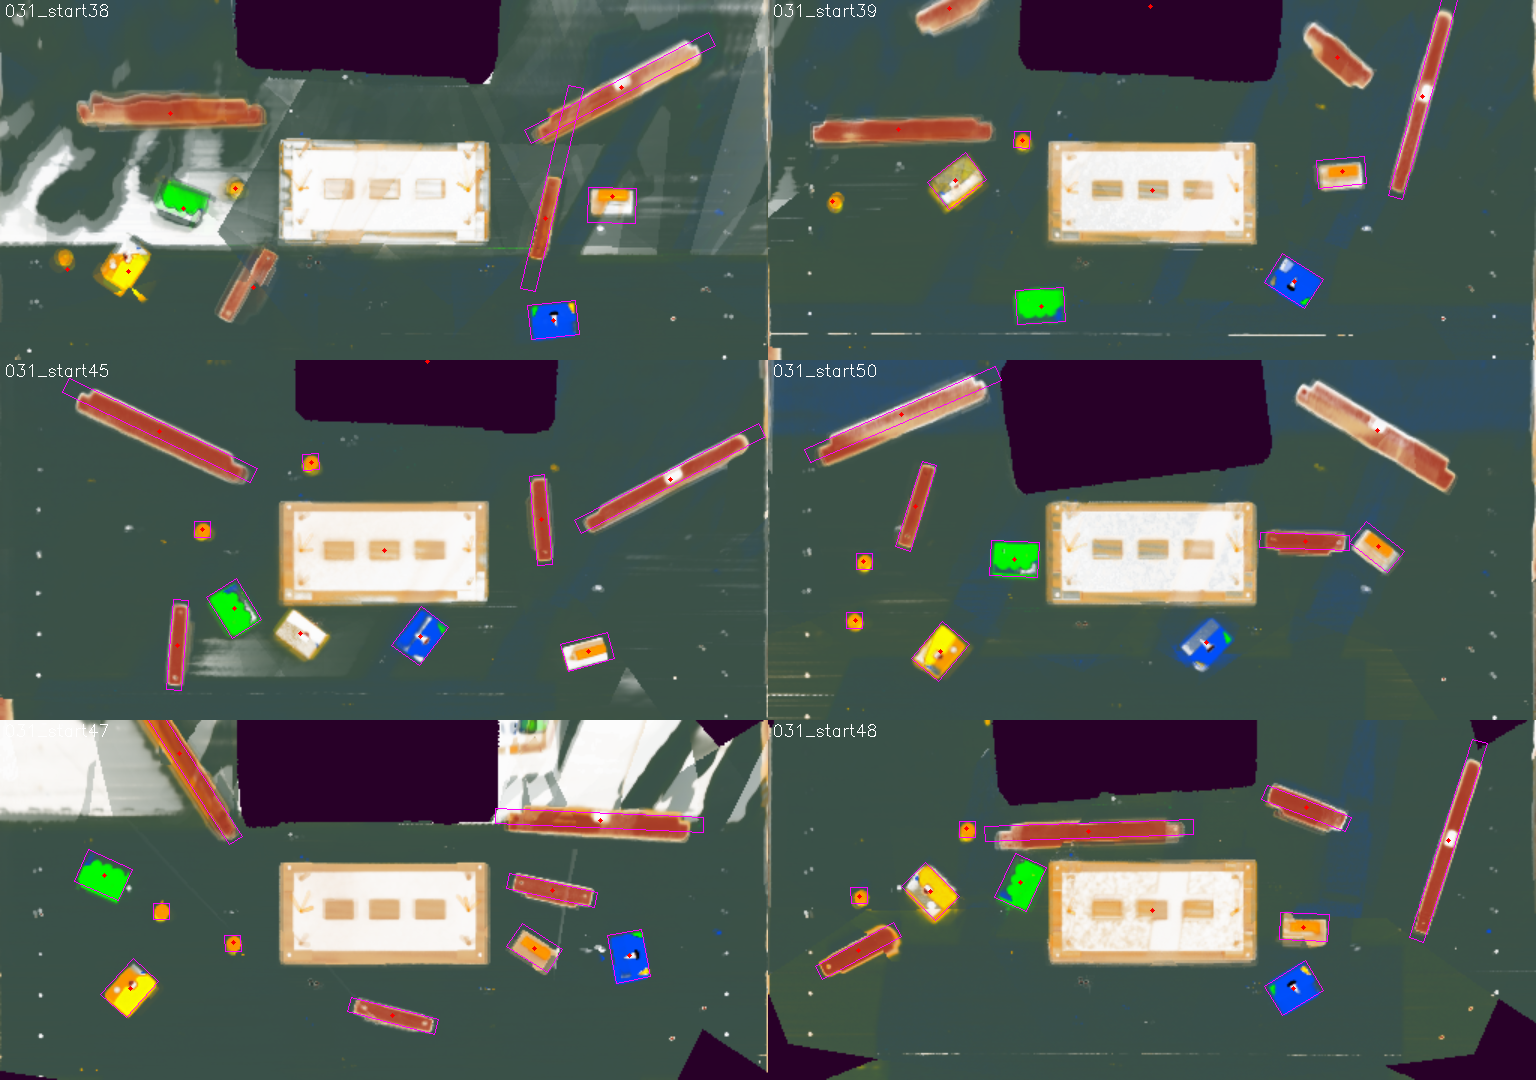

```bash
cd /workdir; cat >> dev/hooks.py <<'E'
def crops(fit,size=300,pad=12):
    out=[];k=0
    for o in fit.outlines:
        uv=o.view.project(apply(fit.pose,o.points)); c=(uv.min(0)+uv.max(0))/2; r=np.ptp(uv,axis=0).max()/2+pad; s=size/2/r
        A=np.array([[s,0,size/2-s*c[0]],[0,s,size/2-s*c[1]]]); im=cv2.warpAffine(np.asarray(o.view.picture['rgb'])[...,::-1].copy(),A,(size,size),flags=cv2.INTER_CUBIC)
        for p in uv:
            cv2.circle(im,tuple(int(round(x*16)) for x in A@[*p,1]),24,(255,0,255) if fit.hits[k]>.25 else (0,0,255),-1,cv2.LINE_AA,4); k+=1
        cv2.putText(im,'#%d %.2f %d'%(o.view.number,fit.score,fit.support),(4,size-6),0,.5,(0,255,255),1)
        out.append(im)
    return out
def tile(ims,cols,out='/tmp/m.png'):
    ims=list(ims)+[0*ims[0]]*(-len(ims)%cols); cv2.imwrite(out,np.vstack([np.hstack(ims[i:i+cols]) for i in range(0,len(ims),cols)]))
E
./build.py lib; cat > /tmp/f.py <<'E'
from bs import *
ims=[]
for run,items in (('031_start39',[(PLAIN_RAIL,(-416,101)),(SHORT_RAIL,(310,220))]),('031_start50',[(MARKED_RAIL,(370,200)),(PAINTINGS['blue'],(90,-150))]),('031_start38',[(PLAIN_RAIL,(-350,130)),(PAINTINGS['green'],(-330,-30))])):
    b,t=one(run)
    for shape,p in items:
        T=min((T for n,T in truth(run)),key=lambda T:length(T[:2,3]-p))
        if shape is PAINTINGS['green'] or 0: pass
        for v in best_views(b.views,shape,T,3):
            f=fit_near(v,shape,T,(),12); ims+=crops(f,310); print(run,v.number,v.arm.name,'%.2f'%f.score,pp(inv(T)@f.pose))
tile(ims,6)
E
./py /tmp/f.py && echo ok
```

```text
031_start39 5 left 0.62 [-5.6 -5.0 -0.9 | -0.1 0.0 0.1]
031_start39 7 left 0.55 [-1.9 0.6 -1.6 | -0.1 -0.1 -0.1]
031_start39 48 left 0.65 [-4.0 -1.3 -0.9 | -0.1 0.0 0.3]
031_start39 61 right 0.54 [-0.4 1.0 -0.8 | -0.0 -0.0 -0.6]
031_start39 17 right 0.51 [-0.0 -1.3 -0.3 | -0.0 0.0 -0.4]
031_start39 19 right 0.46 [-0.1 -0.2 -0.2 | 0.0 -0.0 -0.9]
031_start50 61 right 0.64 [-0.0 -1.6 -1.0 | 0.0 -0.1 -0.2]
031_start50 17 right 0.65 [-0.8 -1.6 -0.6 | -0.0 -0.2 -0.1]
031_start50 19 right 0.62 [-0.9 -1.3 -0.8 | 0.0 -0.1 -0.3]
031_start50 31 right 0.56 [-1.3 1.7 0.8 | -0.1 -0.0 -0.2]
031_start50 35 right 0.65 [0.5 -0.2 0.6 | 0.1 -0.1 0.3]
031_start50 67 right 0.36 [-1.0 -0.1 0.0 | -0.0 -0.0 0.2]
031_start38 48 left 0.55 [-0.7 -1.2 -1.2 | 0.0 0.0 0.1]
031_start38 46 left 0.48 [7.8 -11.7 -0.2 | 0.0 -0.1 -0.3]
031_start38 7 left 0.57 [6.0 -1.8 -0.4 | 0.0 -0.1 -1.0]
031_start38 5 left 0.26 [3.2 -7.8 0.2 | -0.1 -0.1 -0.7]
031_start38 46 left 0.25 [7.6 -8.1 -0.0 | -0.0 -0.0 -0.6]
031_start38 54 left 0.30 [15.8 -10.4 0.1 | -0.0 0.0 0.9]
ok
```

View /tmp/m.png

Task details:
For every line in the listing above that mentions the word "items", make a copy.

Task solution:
for run,items in (('031_start39',[(PLAIN_RAIL,(-416,101)),(SHORT_RAIL,(310,220))]),('031_start50',[(MARKED_RAIL,(370,200)),(PAINTINGS['blue'],(90,-150))]),('031_start38',[(PLAIN_RAIL,(-350,130)),(PAINTINGS['green'],(-330,-30))])):
    for shape,p in items:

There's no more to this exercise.